Artista perde noites com burocracia de edital; outros conseguem milhões com um telefonema

COLUNISTA: Rodrigo Lamore
Quantas vezes, você artista já perdeu noites sono, pesquisando, lendo os editais, tentando conseguir todos os documentos solicitados, preenchendo-os com as informações pedidas, esperando o site voltar ao ar porque houve sobrecarga no tráfego com milhares de outros artistas participando também (para tentar ganhar uma merreca para o seu projeto cultural e no final não conseguir). E ainda, o clássico de todos os tempos, ser chamado de vagabundo pela direita, como se arte e cultura não fossem trabalhos, e ainda ouvir absurdos do tipo “você recebe dinheiro da lei rúânê” (pausa para chorar).
Como se não bastasse a humilhação diária sobre os trabalhadores brasileiros, e no caso do nosso artigo, desses que entretêm a plateia, como bobos da corte, agora ficamos sabendo que o Bolsonarinho, com apenas um telefonema, conseguiu milhões de reais de um banqueiro corrupto, para financiar um filme político sobre o próprio pai, expondo para o respeitável público o que nós artistas já conhecemos a respeito de como funciona o modus operandi do sistema capitalista do mundo do entretenimento e manipulação de massas.
Os cinemas virando igrejas neopentecostais, lavagem de dinheiro utilizando cantores de sertanejo e funk, professores, alunos, escolas e universidades sendo perseguidos e intimidados por influencers e políticos neofascistas para ganhar likes e engajamento nas redes sociais.
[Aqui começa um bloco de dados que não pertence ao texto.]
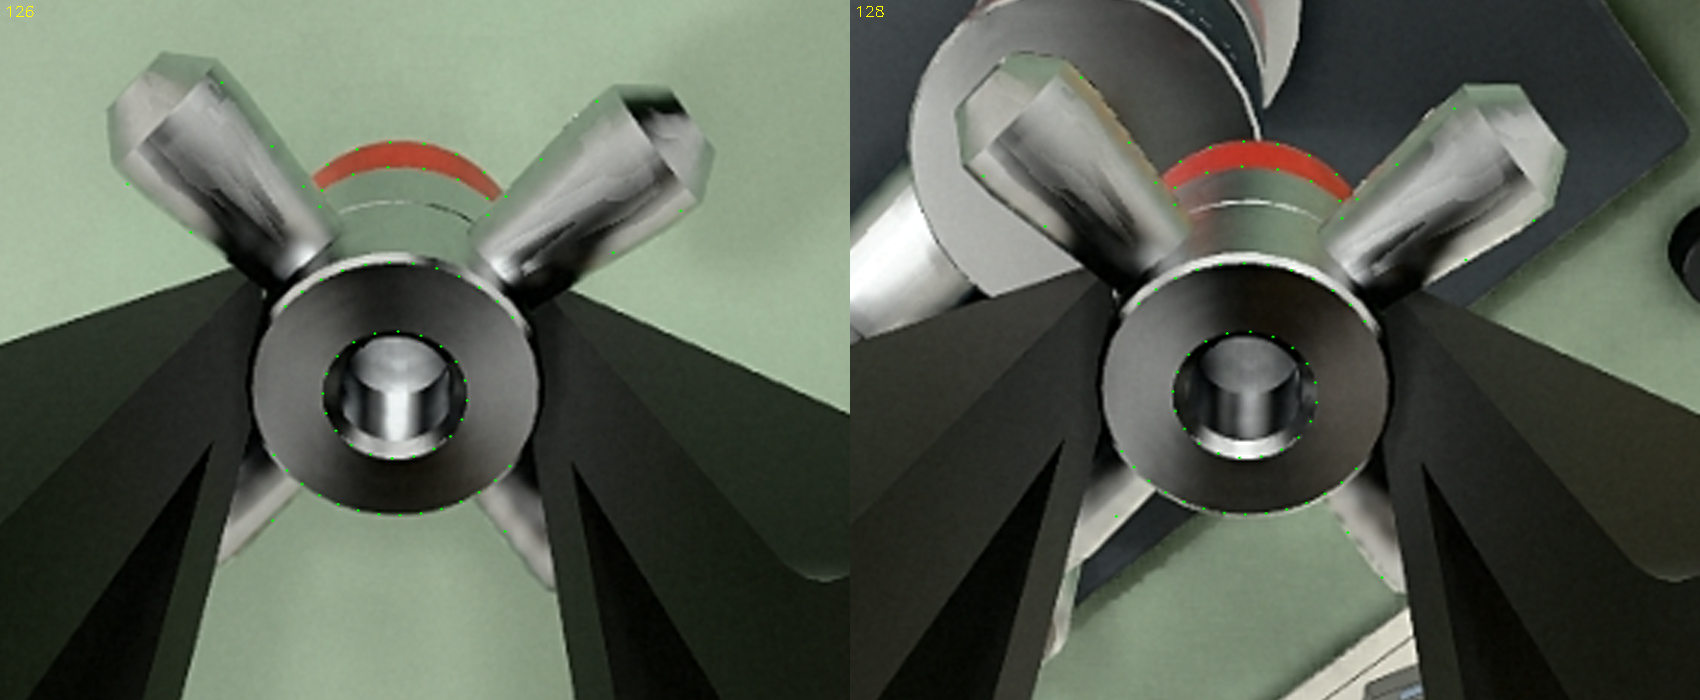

Esse é o quadro atual no Brasil, onde pessoas que aparentemente são normais, fazem vídeos de si mesmos, orgulhosos ingerindo detergente pois “não querem ser censurados pela Anvisa comunista”. E aquele que dispõe do seu tempo para a criação artística, em todas as épocas da trajetória humana no planeta, dos desenhos em cavernas, aos trovadores de rua, dos poetas bêbados numa mesa de bar, dos pintores e inventores da Idade Média, do fotógrafo que imortaliza fatos que duraram menos de um segundo, todas essas pessoas têm em comum o aspecto da ação e manifestação de sensações, informações, conhecimentos, experiências, insights, em grande parte contrariando o status quo naquele contexto, já que o fazedor de arte é um contestador em seu âmago, qualidade essa que leva às reações diversas mostradas no primeiro parágrafo do nosso texto.

No entanto, ainda estamos aqui, na labuta diária, firme e forte, acreditando, trabalhando, criando, descobrindo novos caminhos e formas, pensando o mundo e mostrando a diversidade do viver, sentir e enxergar a vida, e percebendo que o problema no nosso país não é a falta de recursos, pois já está explicitamente comprovado que temos dinheiro para investimento, e não é pouco; o que ainda não temos é uma mudança de paradigma no sentido de não mais permitir que o nosso patrimônio, que tanto contribuímos com impostos, não caia em mãos erradas, daqueles que são os verdadeiros vagabundos e mamadores do Estado, e que nos acusam daquilo que praticam. Que logremos acordar para a realidade, sobrepujando o dito popular antigo e errôneo de que pessoas honestas não devem se meter com política, pois nela só há imoralidade e crimes. Em verdade vos digo, para que o Brasil mude, temos que mergulhar de cabeça na política, nos candidatando, participando dos grandes debates, influindo nas decisões do congresso nacional, elaborando pautas, informando as pessoas sobre o que é realmente importante, e finalmente apoiando os que já estão no poder e possuem afinidades conosco, sem se deixar levar pela propaganda da mídia tradicional, e das desinformações dos nossos familiares e amigos que nos impedem de agir sob o discurso de que “é pelo nosso próprio bem”.